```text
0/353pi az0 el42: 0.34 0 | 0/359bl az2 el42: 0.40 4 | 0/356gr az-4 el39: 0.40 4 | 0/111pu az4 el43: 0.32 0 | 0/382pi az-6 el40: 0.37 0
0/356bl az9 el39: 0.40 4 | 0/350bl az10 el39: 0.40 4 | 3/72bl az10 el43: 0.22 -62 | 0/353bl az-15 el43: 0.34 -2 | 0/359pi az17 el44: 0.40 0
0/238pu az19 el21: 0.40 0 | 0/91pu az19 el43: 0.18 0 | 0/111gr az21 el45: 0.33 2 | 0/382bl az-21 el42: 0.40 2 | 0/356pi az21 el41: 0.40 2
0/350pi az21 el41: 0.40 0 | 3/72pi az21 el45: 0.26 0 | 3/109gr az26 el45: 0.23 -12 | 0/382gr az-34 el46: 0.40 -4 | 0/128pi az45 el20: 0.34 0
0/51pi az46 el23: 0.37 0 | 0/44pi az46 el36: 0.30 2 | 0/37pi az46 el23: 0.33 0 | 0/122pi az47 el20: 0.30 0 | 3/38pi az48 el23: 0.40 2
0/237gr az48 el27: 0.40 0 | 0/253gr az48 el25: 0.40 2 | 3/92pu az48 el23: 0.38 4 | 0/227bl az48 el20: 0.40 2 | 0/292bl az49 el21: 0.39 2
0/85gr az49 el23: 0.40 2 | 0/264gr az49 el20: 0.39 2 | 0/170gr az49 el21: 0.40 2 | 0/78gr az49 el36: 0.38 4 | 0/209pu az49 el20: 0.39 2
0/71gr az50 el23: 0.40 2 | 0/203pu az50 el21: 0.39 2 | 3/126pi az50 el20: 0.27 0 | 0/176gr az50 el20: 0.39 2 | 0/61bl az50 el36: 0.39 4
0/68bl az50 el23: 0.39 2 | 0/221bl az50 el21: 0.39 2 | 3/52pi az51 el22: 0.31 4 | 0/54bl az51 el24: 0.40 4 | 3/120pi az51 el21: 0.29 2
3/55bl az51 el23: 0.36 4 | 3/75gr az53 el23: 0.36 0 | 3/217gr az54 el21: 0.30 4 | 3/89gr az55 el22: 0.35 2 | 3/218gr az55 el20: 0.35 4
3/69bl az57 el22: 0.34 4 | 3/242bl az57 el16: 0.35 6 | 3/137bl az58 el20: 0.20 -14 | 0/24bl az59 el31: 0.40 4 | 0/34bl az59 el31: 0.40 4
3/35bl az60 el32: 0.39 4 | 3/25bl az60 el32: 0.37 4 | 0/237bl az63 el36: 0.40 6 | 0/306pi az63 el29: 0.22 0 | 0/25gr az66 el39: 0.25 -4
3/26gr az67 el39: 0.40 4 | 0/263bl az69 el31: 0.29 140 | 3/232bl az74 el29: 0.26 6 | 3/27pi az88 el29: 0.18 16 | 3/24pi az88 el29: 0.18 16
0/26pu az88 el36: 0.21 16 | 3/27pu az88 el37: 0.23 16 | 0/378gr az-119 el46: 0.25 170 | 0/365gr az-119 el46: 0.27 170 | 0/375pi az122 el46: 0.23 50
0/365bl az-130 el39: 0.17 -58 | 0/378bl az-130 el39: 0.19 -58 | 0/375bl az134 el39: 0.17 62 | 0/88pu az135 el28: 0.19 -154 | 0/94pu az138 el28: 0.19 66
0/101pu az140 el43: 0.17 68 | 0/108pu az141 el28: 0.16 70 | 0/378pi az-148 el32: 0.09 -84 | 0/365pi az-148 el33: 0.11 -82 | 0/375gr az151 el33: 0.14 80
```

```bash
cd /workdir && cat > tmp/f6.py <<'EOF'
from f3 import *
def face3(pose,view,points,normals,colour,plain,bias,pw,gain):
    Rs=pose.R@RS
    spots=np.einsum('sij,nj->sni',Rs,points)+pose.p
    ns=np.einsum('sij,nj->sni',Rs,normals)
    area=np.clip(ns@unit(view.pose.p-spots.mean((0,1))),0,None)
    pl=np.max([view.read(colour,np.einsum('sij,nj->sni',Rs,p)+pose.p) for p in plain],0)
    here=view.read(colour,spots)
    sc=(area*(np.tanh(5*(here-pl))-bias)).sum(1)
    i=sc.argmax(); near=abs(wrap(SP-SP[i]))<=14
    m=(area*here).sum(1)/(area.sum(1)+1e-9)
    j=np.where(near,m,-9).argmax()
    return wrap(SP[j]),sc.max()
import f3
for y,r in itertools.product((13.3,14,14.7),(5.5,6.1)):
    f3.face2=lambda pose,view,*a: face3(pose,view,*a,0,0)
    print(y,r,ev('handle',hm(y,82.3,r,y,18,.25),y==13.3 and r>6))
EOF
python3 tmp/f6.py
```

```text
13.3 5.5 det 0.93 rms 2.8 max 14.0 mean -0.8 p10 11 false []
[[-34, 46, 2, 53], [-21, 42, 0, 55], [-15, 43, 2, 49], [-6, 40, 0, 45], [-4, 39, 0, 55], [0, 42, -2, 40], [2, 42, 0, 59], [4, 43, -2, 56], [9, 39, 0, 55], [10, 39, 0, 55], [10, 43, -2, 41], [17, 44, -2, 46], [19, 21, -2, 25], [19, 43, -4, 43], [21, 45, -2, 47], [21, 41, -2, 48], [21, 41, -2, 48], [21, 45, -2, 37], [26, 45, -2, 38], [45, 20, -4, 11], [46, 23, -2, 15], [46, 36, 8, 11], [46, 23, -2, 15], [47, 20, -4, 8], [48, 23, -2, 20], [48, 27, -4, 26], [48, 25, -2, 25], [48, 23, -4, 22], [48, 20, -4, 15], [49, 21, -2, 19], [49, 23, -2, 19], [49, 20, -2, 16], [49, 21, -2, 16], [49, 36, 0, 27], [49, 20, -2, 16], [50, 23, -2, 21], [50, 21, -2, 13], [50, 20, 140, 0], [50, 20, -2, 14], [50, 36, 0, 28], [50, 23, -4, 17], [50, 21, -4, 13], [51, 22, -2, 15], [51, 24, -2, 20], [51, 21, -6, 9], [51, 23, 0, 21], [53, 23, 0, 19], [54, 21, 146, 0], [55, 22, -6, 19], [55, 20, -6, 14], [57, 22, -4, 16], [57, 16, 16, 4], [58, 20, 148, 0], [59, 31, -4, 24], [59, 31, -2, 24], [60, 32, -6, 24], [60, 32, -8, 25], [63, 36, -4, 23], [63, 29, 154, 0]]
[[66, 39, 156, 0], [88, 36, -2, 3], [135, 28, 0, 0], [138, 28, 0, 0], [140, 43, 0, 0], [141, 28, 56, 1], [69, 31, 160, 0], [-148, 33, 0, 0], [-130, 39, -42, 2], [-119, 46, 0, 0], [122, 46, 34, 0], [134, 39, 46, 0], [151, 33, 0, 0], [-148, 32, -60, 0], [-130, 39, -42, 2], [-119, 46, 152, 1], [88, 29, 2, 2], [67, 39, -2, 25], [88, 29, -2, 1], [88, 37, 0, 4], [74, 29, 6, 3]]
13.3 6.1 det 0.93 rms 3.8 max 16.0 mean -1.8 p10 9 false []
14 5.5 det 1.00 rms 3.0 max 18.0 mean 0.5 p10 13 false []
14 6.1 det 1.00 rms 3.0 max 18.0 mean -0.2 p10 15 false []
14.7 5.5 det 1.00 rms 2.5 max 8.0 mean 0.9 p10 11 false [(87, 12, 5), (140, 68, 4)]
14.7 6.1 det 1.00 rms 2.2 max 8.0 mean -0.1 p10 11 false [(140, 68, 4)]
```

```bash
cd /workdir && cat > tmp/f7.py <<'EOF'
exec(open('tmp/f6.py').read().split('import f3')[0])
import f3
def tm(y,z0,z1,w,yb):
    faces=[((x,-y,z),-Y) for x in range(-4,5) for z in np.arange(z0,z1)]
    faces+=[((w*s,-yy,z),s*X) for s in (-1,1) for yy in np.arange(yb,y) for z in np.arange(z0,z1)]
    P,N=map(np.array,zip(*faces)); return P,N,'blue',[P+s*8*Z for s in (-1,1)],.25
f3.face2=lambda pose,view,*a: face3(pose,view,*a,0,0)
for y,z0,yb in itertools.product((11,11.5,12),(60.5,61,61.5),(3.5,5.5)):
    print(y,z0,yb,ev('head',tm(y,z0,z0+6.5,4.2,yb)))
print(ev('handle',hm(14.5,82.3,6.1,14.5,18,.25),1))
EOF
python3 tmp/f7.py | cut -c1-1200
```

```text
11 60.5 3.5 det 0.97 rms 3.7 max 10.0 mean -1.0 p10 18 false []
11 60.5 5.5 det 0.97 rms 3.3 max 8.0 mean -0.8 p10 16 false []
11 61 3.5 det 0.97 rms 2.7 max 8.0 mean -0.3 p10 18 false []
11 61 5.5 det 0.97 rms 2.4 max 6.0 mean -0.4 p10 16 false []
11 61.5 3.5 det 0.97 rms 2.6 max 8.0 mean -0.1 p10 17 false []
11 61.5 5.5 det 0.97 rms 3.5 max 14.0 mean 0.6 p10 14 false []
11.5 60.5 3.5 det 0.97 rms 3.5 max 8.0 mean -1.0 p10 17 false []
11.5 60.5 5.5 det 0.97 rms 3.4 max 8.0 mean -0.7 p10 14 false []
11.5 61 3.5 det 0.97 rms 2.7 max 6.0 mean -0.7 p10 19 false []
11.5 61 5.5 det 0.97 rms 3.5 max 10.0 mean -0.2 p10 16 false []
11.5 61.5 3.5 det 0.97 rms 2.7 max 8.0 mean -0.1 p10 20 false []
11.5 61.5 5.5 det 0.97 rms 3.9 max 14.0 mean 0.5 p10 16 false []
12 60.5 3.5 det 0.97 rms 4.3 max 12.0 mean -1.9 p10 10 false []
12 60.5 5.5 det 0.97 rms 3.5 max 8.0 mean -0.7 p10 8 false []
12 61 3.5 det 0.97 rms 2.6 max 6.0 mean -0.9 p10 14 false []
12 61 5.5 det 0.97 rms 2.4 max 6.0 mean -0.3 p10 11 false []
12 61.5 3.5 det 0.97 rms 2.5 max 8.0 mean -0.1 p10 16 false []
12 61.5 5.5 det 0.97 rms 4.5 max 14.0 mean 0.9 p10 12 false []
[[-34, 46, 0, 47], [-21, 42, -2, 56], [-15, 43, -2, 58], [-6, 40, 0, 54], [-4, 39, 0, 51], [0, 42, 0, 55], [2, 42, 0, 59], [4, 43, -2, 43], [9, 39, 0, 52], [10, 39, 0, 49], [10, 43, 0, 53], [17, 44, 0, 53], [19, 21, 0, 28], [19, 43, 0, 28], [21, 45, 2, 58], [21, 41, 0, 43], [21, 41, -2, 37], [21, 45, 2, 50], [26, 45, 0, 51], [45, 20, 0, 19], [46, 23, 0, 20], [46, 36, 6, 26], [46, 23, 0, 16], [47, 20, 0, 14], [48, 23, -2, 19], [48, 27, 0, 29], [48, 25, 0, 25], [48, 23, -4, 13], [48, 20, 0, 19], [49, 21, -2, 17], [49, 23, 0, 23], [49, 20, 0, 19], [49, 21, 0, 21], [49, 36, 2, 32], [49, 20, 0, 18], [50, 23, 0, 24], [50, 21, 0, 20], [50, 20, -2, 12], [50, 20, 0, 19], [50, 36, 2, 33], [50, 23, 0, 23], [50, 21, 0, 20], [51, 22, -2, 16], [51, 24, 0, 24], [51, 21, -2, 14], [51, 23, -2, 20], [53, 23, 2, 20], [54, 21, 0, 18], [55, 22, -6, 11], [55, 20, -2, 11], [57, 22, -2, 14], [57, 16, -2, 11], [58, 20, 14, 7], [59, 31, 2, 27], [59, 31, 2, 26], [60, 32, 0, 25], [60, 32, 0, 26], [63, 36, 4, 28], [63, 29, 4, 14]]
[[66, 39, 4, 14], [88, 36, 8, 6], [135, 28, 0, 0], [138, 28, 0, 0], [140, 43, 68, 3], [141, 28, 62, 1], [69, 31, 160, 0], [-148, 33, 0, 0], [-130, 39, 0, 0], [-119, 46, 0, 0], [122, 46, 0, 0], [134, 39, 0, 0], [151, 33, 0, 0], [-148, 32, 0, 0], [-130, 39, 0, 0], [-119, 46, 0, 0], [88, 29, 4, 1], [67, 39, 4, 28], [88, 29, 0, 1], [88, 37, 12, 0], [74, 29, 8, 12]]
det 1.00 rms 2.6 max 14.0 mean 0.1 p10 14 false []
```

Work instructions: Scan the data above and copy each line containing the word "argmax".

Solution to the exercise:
    i=sc.argmax(); near=abs(wrap(SP-SP[i]))<=14
    j=np.where(near,m,-9).argmax()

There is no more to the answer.